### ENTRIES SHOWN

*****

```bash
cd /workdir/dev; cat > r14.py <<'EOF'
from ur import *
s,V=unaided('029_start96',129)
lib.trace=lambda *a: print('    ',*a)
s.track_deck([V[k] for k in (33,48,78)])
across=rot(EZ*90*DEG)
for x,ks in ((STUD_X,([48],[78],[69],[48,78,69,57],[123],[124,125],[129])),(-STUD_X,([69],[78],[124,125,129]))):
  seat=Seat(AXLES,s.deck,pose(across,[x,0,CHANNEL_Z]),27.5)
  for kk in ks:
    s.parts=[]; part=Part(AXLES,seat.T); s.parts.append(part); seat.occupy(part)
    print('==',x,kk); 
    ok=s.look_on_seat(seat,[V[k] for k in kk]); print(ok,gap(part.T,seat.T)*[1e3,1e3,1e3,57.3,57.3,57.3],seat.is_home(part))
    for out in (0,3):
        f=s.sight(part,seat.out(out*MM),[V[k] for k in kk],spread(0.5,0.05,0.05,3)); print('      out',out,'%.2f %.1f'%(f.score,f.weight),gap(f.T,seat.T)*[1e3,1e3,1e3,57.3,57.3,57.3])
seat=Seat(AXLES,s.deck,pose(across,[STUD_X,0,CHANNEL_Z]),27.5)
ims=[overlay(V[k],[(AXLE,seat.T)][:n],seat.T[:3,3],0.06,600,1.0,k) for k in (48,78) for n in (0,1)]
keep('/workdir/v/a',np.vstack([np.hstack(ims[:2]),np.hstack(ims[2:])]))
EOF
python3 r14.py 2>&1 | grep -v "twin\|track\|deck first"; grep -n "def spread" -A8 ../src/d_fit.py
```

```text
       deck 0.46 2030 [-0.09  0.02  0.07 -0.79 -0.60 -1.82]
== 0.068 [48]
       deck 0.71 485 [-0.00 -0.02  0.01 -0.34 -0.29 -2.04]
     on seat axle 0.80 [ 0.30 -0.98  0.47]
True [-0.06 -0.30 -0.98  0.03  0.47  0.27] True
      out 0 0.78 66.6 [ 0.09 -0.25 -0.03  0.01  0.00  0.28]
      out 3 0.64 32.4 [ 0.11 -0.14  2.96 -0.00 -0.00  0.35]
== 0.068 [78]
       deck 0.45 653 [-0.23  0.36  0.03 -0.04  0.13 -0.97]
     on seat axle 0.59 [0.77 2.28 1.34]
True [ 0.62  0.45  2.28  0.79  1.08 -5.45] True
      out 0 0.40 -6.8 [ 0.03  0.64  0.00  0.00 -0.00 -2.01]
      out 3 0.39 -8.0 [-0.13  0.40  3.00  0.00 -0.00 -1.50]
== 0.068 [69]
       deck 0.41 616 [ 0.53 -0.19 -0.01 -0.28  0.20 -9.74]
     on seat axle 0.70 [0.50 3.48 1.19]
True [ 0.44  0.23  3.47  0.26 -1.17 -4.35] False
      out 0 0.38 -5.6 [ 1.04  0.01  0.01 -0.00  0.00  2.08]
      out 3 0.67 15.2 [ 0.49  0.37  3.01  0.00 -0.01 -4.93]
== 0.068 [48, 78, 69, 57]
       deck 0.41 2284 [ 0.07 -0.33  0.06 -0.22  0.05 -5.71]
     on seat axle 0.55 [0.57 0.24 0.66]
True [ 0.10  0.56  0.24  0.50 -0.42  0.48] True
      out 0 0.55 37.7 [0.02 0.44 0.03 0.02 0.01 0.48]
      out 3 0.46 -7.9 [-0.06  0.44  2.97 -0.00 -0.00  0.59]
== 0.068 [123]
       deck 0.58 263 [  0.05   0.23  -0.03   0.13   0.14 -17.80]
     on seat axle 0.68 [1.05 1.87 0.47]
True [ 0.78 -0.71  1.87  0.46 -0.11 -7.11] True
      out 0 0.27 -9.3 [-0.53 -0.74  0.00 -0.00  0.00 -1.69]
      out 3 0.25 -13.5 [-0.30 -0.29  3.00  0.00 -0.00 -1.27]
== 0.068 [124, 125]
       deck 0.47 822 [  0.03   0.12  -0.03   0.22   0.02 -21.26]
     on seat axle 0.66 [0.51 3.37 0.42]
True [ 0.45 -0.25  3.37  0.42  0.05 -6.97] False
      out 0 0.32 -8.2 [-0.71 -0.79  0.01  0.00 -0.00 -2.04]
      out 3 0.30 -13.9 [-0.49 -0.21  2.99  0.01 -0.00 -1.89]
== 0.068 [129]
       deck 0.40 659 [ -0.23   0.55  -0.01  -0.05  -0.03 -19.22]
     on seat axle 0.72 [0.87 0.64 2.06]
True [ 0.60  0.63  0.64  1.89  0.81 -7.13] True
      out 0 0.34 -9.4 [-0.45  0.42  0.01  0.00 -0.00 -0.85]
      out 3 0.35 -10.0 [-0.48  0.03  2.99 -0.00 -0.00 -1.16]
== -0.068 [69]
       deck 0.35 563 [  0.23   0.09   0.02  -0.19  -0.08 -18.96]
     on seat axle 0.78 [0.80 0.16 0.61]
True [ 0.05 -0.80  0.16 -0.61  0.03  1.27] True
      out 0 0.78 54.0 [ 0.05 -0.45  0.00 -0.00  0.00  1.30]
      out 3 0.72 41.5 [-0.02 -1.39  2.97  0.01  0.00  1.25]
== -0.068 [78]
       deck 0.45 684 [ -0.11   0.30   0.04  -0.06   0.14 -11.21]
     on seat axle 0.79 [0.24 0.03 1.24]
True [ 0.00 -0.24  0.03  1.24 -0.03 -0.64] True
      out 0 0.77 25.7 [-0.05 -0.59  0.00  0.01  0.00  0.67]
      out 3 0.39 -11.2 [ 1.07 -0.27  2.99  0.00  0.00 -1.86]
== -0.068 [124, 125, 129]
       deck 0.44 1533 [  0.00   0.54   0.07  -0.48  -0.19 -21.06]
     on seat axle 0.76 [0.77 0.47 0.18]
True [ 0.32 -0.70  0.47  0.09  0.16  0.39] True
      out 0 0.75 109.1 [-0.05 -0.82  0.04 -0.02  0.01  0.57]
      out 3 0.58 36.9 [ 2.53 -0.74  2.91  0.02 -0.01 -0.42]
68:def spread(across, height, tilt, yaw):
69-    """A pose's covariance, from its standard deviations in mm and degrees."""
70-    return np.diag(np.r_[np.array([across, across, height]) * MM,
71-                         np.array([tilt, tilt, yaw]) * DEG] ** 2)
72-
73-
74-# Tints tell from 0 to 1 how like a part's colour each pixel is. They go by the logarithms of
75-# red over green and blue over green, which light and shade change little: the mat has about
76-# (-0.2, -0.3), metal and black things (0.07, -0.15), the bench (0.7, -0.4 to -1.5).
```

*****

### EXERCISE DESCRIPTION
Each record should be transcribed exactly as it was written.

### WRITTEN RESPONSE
```bash
cd /workdir/dev; cat > r14.py <<'EOF'
from ur import *
s,V=unaided('029_start96',129)
lib.trace=lambda *a: print('    ',*a)
s.track_deck([V[k] for k in (33,48,78)])
across=rot(EZ*90*DEG)
for x,ks in ((STUD_X,([48],[78],[69],[48,78,69,57],[123],[124,125],[129])),(-STUD_X,([69],[78],[124,125,129]))):
  seat=Seat(AXLES,s.deck,pose(across,[x,0,CHANNEL_Z]),27.5)
  for kk in ks:
    s.parts=[]; part=Part(AXLES,seat.T); s.parts.append(part); seat.occupy(part)
    print('==',x,kk); 
    ok=s.look_on_seat(seat,[V[k] for k in kk]); print(ok,gap(part.T,seat.T)*[1e3,1e3,1e3,57.3,57.3,57.3],seat.is_home(part))
    for out in (0,3):
        f=s.sight(part,seat.out(out*MM),[V[k] for k in kk],spread(0.5,0.05,0.05,3)); print('      out',out,'%.2f %.1f'%(f.score,f.weight),gap(f.T,seat.T)*[1e3,1e3,1e3,57.3,57.3,57.3])
seat=Seat(AXLES,s.deck,pose(across,[STUD_X,0,CHANNEL_Z]),27.5)
ims=[overlay(V[k],[(AXLE,seat.T)][:n],seat.T[:3,3],0.06,600,1.0,k) for k in (48,78) for n in (0,1)]
keep('/workdir/v/a',np.vstack([np.hstack(ims[:2]),np.hstack(ims[2:])]))
EOF
python3 r14.py 2>&1 | grep -v "twin\|track\|deck first"; grep -n "def spread" -A8 ../src/d_fit.py
```

```text
       deck 0.46 2030 [-0.09  0.02  0.07 -0.79 -0.60 -1.82]
== 0.068 [48]
       deck 0.71 485 [-0.00 -0.02  0.01 -0.34 -0.29 -2.04]
     on seat axle 0.80 [ 0.30 -0.98  0.47]
True [-0.06 -0.30 -0.98  0.03  0.47  0.27] True
      out 0 0.78 66.6 [ 0.09 -0.25 -0.03  0.01  0.00  0.28]
      out 3 0.64 32.4 [ 0.11 -0.14  2.96 -0.00 -0.00  0.35]
== 0.068 [78]
       deck 0.45 653 [-0.23  0.36  0.03 -0.04  0.13 -0.97]
     on seat axle 0.59 [0.77 2.28 1.34]
True [ 0.62  0.45  2.28  0.79  1.08 -5.45] True
      out 0 0.40 -6.8 [ 0.03  0.64  0.00  0.00 -0.00 -2.01]
      out 3 0.39 -8.0 [-0.13  0.40  3.00  0.00 -0.00 -1.50]
== 0.068 [69]
       deck 0.41 616 [ 0.53 -0.19 -0.01 -0.28  0.20 -9.74]
     on seat axle 0.70 [0.50 3.48 1.19]
True [ 0.44  0.23  3.47  0.26 -1.17 -4.35] False
      out 0 0.38 -5.6 [ 1.04  0.01  0.01 -0.00  0.00  2.08]
      out 3 0.67 15.2 [ 0.49  0.37  3.01  0.00 -0.01 -4.93]
== 0.068 [48, 78, 69, 57]
       deck 0.41 2284 [ 0.07 -0.33  0.06 -0.22  0.05 -5.71]
     on seat axle 0.55 [0.57 0.24 0.66]
True [ 0.10  0.56  0.24  0.50 -0.42  0.48] True
      out 0 0.55 37.7 [0.02 0.44 0.03 0.02 0.01 0.48]
      out 3 0.46 -7.9 [-0.06  0.44  2.97 -0.00 -0.00  0.59]
== 0.068 [123]
       deck 0.58 263 [  0.05   0.23  -0.03   0.13   0.14 -17.80]
     on seat axle 0.68 [1.05 1.87 0.47]
True [ 0.78 -0.71  1.87  0.46 -0.11 -7.11] True
      out 0 0.27 -9.3 [-0.53 -0.74  0.00 -0.00  0.00 -1.69]
      out 3 0.25 -13.5 [-0.30 -0.29  3.00  0.00 -0.00 -1.27]
== 0.068 [124, 125]
       deck 0.47 822 [  0.03   0.12  -0.03   0.22   0.02 -21.26]
     on seat axle 0.66 [0.51 3.37 0.42]
True [ 0.45 -0.25  3.37  0.42  0.05 -6.97] False
      out 0 0.32 -8.2 [-0.71 -0.79  0.01  0.00 -0.00 -2.04]
      out 3 0.30 -13.9 [-0.49 -0.21  2.99  0.01 -0.00 -1.89]
== 0.068 [129]
       deck 0.40 659 [ -0.23   0.55  -0.01  -0.05  -0.03 -19.22]
     on seat axle 0.72 [0.87 0.64 2.06]
True [ 0.60  0.63  0.64  1.89  0.81 -7.13] True
      out 0 0.34 -9.4 [-0.45  0.42  0.01  0.00 -0.00 -0.85]
      out 3 0.35 -10.0 [-0.48  0.03  2.99 -0.00 -0.00 -1.16]
== -0.068 [69]
       deck 0.35 563 [  0.23   0.09   0.02  -0.19  -0.08 -18.96]
     on seat axle 0.78 [0.80 0.16 0.61]
True [ 0.05 -0.80  0.16 -0.61  0.03  1.27] True
      out 0 0.78 54.0 [ 0.05 -0.45  0.00 -0.00  0.00  1.30]
      out 3 0.72 41.5 [-0.02 -1.39  2.97  0.01  0.00  1.25]
== -0.068 [78]
       deck 0.45 684 [ -0.11   0.30   0.04  -0.06   0.14 -11.21]
     on seat axle 0.79 [0.24 0.03 1.24]
True [ 0.00 -0.24  0.03  1.24 -0.03 -0.64] True
      out 0 0.77 25.7 [-0.05 -0.59  0.00  0.01  0.00  0.67]
      out 3 0.39 -11.2 [ 1.07 -0.27  2.99  0.00  0.00 -1.86]
== -0.068 [124, 125, 129]
       deck 0.44 1533 [  0.00   0.54   0.07  -0.48  -0.19 -21.06]
     on seat axle 0.76 [0.77 0.47 0.18]
True [ 0.32 -0.70  0.47  0.09  0.16  0.39] True
      out 0 0.75 109.1 [-0.05 -0.82  0.04 -0.02  0.01  0.57]
      out 3 0.58 36.9 [ 2.53 -0.74  2.91  0.02 -0.01 -0.42]
68:def spread(across, height, tilt, yaw):
69-    """A pose's covariance, from its standard deviations in mm and degrees."""
70-    return np.diag(np.r_[np.array([across, across, height]) * MM,
71-                         np.array([tilt, tilt, yaw]) * DEG] ** 2)
72-
73-
74-# Tints tell from 0 to 1 how like a part's colour each pixel is. They go by the logarithms of
75-# red over green and blue over green, which light and shade change little: the mat has about
76-# (-0.2, -0.3), metal and black things (0.07, -0.15), the bench (0.7, -0.4 to -1.5).
```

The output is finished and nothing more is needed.